Autoradiographic analysis of neuropeptide Y receptor binding sites in the rat hippocampus after kainic acid-induced limbic seizures

Changes in peptide YY receptor binding were investigated at various intervals after limbic seizures induced in rats by an intraperitoneal injection of kainic acid (10-12 mg/kg). Six to 24 h after kainic acid, specific peptide YY binding, representing Y-1 and Y-2 neuropeptide Y receptor subtypes, was markedly enhanced in the strata radiatum and oriens CA3 (increase by up to 185% and 178% of control values, respectively). Seven and 30 days after kainic acid, a reduction by up to 63% was found.
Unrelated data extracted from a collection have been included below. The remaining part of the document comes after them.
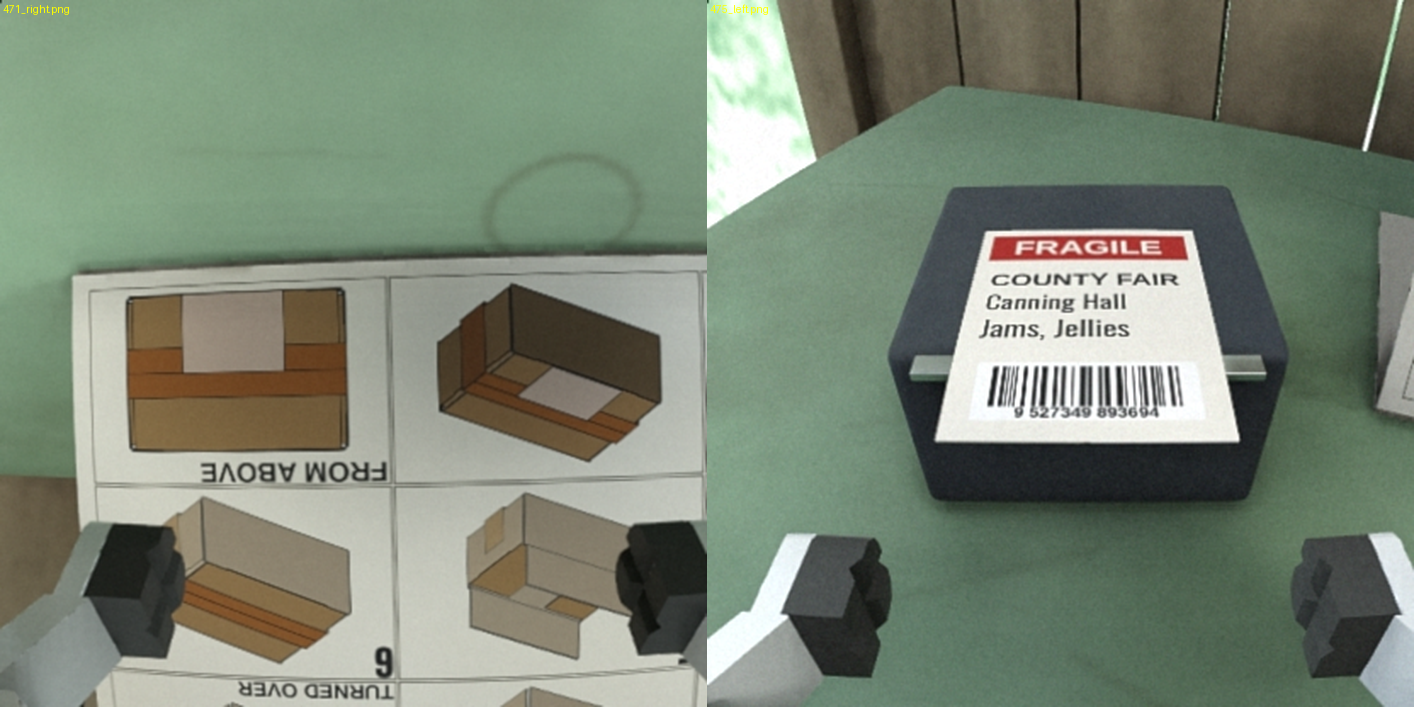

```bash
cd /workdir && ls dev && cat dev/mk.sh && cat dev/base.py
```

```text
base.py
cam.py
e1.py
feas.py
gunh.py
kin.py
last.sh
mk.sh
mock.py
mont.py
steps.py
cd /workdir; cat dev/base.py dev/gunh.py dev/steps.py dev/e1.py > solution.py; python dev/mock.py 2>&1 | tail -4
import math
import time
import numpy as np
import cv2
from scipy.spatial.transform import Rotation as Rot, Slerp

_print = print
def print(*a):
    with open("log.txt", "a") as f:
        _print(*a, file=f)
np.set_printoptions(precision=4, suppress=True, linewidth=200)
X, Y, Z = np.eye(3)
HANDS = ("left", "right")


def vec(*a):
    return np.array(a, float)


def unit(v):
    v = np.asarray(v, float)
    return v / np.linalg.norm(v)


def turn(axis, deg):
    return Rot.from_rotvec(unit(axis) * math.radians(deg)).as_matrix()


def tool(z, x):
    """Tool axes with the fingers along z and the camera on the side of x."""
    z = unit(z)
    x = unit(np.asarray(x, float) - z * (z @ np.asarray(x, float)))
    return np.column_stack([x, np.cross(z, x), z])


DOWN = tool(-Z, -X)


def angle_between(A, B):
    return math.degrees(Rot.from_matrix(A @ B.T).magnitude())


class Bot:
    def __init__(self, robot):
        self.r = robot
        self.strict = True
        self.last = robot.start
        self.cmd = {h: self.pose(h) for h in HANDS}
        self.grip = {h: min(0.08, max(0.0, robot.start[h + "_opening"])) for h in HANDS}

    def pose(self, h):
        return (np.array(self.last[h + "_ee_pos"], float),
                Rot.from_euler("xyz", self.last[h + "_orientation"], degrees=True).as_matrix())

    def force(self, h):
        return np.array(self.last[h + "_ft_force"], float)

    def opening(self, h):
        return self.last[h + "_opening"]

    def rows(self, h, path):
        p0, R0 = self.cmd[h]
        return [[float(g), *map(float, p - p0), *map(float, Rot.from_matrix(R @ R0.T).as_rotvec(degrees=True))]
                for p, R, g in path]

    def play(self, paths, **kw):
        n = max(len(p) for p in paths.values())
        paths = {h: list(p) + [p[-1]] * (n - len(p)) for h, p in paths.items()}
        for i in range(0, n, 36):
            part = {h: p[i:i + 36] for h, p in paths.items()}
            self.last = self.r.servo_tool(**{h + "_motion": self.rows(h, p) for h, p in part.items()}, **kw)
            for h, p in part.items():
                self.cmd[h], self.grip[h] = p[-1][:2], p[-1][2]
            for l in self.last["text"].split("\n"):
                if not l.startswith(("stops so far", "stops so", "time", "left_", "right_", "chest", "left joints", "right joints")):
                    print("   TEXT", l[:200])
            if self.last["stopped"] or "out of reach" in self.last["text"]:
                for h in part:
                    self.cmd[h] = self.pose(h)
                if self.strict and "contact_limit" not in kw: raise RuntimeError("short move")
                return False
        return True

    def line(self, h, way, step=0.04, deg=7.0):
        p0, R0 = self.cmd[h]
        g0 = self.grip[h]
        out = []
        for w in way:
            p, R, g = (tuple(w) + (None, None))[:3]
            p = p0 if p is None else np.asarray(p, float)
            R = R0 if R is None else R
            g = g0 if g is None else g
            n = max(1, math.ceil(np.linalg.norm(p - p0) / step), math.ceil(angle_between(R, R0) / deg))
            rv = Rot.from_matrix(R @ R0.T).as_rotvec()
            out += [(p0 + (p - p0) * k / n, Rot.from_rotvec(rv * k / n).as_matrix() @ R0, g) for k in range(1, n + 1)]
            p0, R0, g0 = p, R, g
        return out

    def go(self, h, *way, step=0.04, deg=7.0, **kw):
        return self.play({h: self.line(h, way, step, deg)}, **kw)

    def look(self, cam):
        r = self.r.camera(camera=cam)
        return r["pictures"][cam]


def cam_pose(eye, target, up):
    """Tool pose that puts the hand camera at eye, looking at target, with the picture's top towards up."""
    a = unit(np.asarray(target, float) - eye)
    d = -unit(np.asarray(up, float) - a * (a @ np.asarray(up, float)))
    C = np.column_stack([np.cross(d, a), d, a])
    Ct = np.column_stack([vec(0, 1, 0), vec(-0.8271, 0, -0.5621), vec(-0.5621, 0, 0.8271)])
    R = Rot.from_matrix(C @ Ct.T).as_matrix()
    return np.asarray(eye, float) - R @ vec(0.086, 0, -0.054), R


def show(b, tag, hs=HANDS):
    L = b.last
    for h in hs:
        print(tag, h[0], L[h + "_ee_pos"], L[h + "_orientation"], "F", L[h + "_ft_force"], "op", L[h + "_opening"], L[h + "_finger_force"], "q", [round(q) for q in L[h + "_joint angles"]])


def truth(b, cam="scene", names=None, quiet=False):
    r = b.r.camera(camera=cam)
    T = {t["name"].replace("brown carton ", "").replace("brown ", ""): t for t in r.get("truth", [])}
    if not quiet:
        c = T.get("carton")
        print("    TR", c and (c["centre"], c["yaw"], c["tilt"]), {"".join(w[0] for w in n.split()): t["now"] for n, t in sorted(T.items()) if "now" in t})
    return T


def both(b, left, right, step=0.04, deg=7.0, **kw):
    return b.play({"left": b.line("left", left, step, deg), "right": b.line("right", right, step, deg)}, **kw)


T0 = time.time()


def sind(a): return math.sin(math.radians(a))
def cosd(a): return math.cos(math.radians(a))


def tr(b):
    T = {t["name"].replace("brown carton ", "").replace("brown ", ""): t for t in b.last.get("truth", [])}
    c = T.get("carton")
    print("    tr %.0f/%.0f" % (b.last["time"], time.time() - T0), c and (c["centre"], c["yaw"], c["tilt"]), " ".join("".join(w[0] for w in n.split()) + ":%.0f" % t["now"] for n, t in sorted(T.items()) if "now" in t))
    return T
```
The basal and kainic acid-induced changes in peptide YY binding were mainly represented by Y-2 receptor sites. In the hilus of the dentate gyrus, an increase of global peptide YY binding by up to 400% was observed after 24 h which became attenuated to 125% after 30 days. In the molecular layer of the dentate gyrus global peptide YY binding increased by up to 87% between six and 24 h after kainic acid injection and was reduced by 37% after 30 days. Similar changes were observed in the cerebral cortex. Whereas in the hilus of the dentate gyrus peptide YY binding consisted mainly of Y-2 sites, it represented predominantly Y-1 receptors in the molecular layer and the cortex. The decline in global and Y-2 specific peptide YY binding observed at 30 days in the hippocampus proper was prevented in animals protected from seizure-induced brain damage by an anticonvulsant dose of phenobarbital 3 h after injection of kainic acid. In the stratum moleculare of the dentate gyrus, Y-2 specific binding was significantly enhanced while global peptide YY binding was slightly decreased compared to controls. These results show lasting changes in neuropeptide Y receptor binding sites after the acute seizures induced by kainic acid. Since neuropeptide Y modulates glutamatergic neurotransmission, these modifications may play an important role in the hippocampal excitability of chronically epileptic rats.